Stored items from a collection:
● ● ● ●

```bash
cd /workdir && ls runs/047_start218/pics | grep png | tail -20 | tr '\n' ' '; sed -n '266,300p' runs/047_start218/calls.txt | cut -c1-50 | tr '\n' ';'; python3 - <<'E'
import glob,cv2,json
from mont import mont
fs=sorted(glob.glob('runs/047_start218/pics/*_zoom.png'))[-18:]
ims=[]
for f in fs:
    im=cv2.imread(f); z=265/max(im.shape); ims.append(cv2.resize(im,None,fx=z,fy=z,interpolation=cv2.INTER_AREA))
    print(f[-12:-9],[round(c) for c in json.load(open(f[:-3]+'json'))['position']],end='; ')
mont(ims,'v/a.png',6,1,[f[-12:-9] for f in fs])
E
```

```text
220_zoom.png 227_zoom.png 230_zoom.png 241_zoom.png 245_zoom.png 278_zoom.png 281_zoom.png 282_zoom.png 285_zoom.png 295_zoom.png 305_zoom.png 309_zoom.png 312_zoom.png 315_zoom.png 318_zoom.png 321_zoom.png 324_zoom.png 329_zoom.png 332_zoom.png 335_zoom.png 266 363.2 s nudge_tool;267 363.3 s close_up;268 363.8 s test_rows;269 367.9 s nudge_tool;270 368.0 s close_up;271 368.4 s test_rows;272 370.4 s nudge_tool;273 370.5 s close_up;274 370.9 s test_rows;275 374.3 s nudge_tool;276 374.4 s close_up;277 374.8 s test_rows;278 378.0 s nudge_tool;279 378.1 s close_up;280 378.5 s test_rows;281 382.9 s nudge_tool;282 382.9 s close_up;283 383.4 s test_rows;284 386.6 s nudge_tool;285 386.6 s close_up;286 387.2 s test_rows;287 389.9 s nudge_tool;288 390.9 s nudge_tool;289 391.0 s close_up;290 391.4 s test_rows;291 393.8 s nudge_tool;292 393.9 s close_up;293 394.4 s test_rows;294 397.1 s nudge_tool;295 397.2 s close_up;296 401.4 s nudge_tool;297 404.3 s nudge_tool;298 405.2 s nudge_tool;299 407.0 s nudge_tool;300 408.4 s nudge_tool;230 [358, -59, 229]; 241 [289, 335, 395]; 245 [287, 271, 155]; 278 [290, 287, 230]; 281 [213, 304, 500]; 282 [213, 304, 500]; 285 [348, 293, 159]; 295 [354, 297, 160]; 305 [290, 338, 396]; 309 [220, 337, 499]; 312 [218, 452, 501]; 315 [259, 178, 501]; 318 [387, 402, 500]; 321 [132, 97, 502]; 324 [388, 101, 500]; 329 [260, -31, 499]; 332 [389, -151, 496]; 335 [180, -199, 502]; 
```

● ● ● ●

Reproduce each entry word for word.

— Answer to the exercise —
```bash
cd /workdir && ls runs/047_start218/pics | grep png | tail -20 | tr '\n' ' '; sed -n '266,300p' runs/047_start218/calls.txt | cut -c1-50 | tr '\n' ';'; python3 - <<'E'
import glob,cv2,json
from mont import mont
fs=sorted(glob.glob('runs/047_start218/pics/*_zoom.png'))[-18:]
ims=[]
for f in fs:
    im=cv2.imread(f); z=265/max(im.shape); ims.append(cv2.resize(im,None,fx=z,fy=z,interpolation=cv2.INTER_AREA))
    print(f[-12:-9],[round(c) for c in json.load(open(f[:-3]+'json'))['position']],end='; ')
mont(ims,'v/a.png',6,1,[f[-12:-9] for f in fs])
E
```

```text
220_zoom.png 227_zoom.png 230_zoom.png 241_zoom.png 245_zoom.png 278_zoom.png 281_zoom.png 282_zoom.png 285_zoom.png 295_zoom.png 305_zoom.png 309_zoom.png 312_zoom.png 315_zoom.png 318_zoom.png 321_zoom.png 324_zoom.png 329_zoom.png 332_zoom.png 335_zoom.png 266 363.2 s nudge_tool;267 363.3 s close_up;268 363.8 s test_rows;269 367.9 s nudge_tool;270 368.0 s close_up;271 368.4 s test_rows;272 370.4 s nudge_tool;273 370.5 s close_up;274 370.9 s test_rows;275 374.3 s nudge_tool;276 374.4 s close_up;277 374.8 s test_rows;278 378.0 s nudge_tool;279 378.1 s close_up;280 378.5 s test_rows;281 382.9 s nudge_tool;282 382.9 s close_up;283 383.4 s test_rows;284 386.6 s nudge_tool;285 386.6 s close_up;286 387.2 s test_rows;287 389.9 s nudge_tool;288 390.9 s nudge_tool;289 391.0 s close_up;290 391.4 s test_rows;291 393.8 s nudge_tool;292 393.9 s close_up;293 394.4 s test_rows;294 397.1 s nudge_tool;295 397.2 s close_up;296 401.4 s nudge_tool;297 404.3 s nudge_tool;298 405.2 s nudge_tool;299 407.0 s nudge_tool;300 408.4 s nudge_tool;230 [358, -59, 229]; 241 [289, 335, 395]; 245 [287, 271, 155]; 278 [290, 287, 230]; 281 [213, 304, 500]; 282 [213, 304, 500]; 285 [348, 293, 159]; 295 [354, 297, 160]; 305 [290, 338, 396]; 309 [220, 337, 499]; 312 [218, 452, 501]; 315 [259, 178, 501]; 318 [387, 402, 500]; 321 [132, 97, 502]; 324 [388, 101, 500]; 329 [260, -31, 499]; 332 [389, -151, 496]; 335 [180, -199, 502]; 
```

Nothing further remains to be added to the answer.